We talked not
too long ago about backup withholding.
What is it?
Think Forms
1099 and you are mostly there.
The IRS
wants reporting for many types of payments, such as:
· Interest
· Dividends
· Rents
· Royalties
· Commissions and fees
· Gambling winnings
· Gig income
Reporting requires
an identification number, and the common identification number for an
individual is a social security number.
The IRS
wants to know that whoever is being paid will report the income.
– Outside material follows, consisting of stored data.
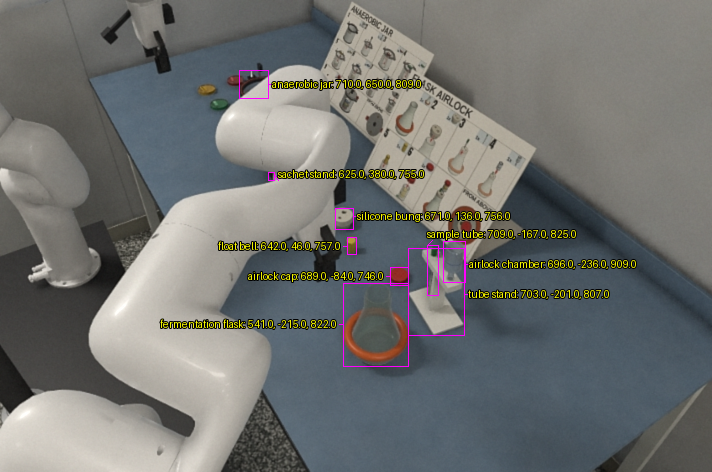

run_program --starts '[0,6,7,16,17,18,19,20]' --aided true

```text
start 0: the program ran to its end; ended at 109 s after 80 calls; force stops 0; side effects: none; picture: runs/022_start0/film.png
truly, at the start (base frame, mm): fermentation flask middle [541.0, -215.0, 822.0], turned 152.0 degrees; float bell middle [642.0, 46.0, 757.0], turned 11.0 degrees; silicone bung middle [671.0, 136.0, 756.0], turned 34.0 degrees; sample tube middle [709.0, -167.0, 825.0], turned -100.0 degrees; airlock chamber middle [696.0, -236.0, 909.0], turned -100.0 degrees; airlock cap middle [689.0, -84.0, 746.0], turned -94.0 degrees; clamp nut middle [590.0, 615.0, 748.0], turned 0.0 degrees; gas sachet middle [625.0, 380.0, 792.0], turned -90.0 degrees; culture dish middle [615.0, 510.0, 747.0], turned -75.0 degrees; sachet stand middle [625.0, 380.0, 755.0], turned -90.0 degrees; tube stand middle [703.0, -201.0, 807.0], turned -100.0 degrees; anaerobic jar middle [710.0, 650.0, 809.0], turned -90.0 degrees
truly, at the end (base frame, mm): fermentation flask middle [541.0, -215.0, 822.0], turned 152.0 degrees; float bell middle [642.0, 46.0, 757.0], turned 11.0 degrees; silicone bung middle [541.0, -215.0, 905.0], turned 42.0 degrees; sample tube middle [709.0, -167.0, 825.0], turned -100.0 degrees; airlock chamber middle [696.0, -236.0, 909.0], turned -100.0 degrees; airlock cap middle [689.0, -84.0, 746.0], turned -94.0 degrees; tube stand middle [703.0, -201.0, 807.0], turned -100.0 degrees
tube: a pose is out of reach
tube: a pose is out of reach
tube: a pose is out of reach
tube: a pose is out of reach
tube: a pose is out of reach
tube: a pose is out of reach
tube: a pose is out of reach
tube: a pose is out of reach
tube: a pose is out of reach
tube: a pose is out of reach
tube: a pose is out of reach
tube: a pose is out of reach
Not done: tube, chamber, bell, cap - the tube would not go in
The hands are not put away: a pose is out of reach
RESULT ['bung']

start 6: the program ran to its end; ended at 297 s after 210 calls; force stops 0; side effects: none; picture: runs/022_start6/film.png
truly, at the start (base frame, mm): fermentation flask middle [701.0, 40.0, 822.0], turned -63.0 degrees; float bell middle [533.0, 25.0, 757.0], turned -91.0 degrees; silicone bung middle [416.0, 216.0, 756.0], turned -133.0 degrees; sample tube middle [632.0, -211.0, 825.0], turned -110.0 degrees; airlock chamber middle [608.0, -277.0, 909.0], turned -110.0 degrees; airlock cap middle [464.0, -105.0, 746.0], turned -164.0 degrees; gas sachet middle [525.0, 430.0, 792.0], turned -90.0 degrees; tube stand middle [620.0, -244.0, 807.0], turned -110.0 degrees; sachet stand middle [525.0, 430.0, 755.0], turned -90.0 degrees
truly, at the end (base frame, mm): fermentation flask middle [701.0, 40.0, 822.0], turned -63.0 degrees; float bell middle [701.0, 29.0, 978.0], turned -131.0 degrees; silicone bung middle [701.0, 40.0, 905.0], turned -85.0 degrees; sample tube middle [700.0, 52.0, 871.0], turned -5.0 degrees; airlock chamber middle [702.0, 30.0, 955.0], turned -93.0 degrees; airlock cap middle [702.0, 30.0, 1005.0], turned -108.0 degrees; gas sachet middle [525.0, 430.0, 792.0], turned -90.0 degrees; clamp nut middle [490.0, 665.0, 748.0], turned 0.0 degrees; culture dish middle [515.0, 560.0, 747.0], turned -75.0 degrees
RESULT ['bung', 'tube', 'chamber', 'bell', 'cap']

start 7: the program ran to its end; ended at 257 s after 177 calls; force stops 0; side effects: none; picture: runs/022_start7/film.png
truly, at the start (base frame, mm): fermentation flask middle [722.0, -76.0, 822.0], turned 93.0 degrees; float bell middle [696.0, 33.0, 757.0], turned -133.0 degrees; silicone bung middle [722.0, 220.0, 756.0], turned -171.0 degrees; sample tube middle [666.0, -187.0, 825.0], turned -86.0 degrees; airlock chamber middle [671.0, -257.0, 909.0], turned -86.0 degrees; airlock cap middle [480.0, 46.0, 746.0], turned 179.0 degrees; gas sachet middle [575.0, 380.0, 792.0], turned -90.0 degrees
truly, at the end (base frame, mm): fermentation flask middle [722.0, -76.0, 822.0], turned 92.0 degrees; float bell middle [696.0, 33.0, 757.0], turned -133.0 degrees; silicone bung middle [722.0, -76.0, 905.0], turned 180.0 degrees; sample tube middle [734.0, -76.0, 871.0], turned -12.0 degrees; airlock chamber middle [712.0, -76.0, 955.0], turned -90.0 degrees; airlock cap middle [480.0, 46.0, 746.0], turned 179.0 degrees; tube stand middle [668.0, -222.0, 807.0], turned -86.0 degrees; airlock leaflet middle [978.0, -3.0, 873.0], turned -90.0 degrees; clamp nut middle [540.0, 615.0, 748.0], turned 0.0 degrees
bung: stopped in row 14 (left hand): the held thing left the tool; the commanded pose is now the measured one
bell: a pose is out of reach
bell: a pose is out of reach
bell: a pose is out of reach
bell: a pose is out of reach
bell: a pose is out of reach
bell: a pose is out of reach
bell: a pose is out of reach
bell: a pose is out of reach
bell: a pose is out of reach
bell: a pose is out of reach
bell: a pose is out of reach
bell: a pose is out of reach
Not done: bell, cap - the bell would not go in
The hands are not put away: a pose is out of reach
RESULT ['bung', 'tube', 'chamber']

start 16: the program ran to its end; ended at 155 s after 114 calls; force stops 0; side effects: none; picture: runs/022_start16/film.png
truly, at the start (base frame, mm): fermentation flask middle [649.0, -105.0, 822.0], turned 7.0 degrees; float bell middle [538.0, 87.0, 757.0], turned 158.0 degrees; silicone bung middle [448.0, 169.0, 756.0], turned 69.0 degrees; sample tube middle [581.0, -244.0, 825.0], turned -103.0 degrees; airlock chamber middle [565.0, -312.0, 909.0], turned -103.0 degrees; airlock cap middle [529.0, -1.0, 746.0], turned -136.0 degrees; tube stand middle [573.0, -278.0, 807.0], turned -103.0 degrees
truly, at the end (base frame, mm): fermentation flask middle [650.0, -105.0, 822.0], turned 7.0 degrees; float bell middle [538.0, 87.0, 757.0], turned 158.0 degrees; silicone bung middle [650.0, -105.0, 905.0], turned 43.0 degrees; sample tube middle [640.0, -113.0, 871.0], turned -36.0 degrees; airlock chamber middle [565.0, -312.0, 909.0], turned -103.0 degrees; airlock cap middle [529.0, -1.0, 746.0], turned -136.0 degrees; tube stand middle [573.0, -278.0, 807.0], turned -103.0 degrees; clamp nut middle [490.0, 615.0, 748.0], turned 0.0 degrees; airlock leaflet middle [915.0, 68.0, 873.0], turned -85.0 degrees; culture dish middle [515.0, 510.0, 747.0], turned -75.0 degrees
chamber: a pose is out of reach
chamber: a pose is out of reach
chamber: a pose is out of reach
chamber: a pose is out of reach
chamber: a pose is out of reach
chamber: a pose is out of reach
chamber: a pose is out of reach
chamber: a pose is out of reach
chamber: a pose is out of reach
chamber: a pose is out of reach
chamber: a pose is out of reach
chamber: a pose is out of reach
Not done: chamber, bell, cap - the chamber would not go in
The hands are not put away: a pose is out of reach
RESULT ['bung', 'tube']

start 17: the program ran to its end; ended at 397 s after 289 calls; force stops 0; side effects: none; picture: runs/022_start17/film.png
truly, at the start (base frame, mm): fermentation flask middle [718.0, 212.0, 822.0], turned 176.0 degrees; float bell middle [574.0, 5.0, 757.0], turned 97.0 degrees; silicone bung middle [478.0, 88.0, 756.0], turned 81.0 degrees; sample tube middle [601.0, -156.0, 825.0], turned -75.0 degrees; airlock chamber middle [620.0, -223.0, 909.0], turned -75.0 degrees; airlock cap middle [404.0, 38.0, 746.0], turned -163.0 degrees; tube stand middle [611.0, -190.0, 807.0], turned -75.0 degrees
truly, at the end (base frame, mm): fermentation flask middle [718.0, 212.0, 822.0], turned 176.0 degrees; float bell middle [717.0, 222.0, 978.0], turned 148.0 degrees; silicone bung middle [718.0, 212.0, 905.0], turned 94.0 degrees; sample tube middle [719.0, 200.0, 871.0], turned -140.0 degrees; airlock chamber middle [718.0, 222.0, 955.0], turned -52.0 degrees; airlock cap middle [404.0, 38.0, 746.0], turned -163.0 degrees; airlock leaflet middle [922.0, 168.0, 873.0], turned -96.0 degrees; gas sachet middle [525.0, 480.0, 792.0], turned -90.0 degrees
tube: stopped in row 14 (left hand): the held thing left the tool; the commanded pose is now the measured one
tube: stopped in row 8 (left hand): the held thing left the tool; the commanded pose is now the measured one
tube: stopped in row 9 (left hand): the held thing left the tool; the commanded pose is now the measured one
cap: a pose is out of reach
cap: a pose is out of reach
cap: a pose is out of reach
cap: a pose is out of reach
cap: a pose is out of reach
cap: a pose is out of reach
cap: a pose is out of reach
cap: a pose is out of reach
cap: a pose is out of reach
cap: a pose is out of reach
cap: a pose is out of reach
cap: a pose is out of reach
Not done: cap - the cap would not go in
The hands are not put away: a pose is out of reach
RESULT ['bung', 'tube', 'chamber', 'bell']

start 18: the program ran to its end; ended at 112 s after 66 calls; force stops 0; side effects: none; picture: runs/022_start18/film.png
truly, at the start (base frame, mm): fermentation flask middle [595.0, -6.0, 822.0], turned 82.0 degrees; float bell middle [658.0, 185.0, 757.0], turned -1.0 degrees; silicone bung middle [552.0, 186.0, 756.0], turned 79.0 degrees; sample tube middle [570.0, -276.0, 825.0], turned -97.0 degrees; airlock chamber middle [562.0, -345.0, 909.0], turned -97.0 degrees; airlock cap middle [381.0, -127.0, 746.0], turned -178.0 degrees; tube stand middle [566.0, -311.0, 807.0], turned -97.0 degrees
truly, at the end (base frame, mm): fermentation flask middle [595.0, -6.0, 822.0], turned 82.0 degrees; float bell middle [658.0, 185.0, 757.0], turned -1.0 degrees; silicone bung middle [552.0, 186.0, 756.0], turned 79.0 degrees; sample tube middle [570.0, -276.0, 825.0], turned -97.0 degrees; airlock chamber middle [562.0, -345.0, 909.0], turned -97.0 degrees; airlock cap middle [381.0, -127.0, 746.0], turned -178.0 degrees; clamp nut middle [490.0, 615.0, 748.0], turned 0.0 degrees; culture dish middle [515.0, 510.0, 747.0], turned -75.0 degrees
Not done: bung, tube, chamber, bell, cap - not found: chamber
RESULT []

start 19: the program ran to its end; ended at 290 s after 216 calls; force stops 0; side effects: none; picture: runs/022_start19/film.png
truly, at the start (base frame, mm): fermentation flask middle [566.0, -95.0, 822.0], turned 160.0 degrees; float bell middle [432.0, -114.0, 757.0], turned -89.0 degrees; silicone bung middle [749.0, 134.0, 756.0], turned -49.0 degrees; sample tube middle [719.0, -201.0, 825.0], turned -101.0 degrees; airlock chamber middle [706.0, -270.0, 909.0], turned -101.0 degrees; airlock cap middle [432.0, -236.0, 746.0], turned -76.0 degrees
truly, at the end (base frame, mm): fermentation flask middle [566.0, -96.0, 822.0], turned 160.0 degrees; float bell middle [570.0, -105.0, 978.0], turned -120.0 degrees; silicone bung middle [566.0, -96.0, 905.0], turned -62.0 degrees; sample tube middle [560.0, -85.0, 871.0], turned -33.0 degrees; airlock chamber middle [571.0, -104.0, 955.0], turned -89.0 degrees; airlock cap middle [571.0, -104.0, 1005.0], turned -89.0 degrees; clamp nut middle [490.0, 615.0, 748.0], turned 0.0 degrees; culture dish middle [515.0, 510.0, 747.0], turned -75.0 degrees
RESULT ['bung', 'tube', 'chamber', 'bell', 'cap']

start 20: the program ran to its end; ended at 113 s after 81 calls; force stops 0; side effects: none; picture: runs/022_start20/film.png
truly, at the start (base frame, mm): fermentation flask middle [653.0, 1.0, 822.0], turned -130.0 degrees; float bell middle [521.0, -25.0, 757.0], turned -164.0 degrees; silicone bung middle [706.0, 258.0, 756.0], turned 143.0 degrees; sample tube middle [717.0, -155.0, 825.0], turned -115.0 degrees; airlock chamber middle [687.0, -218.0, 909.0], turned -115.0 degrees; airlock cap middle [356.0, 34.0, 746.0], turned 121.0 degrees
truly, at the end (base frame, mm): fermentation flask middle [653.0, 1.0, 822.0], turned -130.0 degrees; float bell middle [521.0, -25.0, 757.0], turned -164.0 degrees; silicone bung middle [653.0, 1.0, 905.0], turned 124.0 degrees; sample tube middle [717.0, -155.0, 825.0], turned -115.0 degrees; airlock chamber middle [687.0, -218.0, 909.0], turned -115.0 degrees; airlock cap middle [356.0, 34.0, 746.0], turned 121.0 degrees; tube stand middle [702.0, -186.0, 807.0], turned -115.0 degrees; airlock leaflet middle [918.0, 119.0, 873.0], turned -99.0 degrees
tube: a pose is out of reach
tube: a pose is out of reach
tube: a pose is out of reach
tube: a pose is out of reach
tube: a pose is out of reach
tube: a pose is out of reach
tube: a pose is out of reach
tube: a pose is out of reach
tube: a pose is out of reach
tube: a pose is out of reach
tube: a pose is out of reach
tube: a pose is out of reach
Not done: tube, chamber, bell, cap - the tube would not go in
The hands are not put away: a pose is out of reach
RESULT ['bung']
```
The payor starts
the virtuous cycle by reporting the payment to the IRS. It also means that – if
the payee does not provide the payor with an identification number - the payor
is required to withhold and remit taxes on behalf of the payee.
You want to
know how this happens … a lot?
Pay someone
in cash.
There is a
reason you are paying someone in cash, and that reason is that you probably
have no intention of reporting the payment – as a W-2, as a 1099, as anything –
to anyone.
It is all
fun and games until the IRS shows up. Then it can be crippling.
I had the following bright shiny drop into my office recently:
The client
filed the 1099 and also responded to the first IRS notice.
It could
have gone better.
That 24% is
backup withholding, and I am the tax Merlin that is supposed to “take care of”
this. Yay me.
This case was
not too bad, as it involved a single payee.
How did it
happen?
The client issued
a 1099 to someone without including a social security number. They filled-in “do
not know” or “unknown” in the box for the social security number.
Sigh.
Sometimes you
do not know what you do not know.
Here is a
question, and I am being candid: would I send in a 1099 to the IRS if I did not
have the payee’s social security number?
Oh, I understand
the ropes. I am supposed to send a 1099 if I pay someone more than $600 for the
performance of services and yada yada yada. If I don’t, I can be subject to a
failure to file penalty (likely $310). There is also a failure to provide penalty
(likely $310 again). I suppose the IRS could still go after me for the backup
withholding, but that is not a given.
Let me see: looks
like alternative one is a $620 given and alternative two is a $38,245 given.
I am not
saying, I am just saying.
Back to our
bright shiny.
What to do?
I mentioned
that the payment went to one person.
What if we
obtained an affidavit from that person attesting that they reported the payment
on their tax return? Would that get the IRS to back down?
It happens enough that the IRS has a specific form for it.
We filled in
the above form and are having the client send it to the payee. We are
fortunate, as they have a continuing and friendly relationship. She will sign, date,
and return the form. We will then attach a transmittal (Form 4670) and send the
combo to the IRS. The combo is considered a penalty abatement request, and I am
expecting abatement.
Is it a
panacea?
Nope, and it
may not work in many common situations, such as:
(1) One never obtained payee contact information.
(2) A one-off transaction. One did not do
business with the payee either before or since.
(3) The payee moved, and one does not
know how to contact him/her.
(4) There are multiple payees. This could
range from a nightmare to an impossibility.
(5) The payee does not want to help, for whatever
reason.
Is there a
takeaway from this harrowing tale?
Think of
this area of tax as safe:sorry. Obtain identification numbers (think Form W-9)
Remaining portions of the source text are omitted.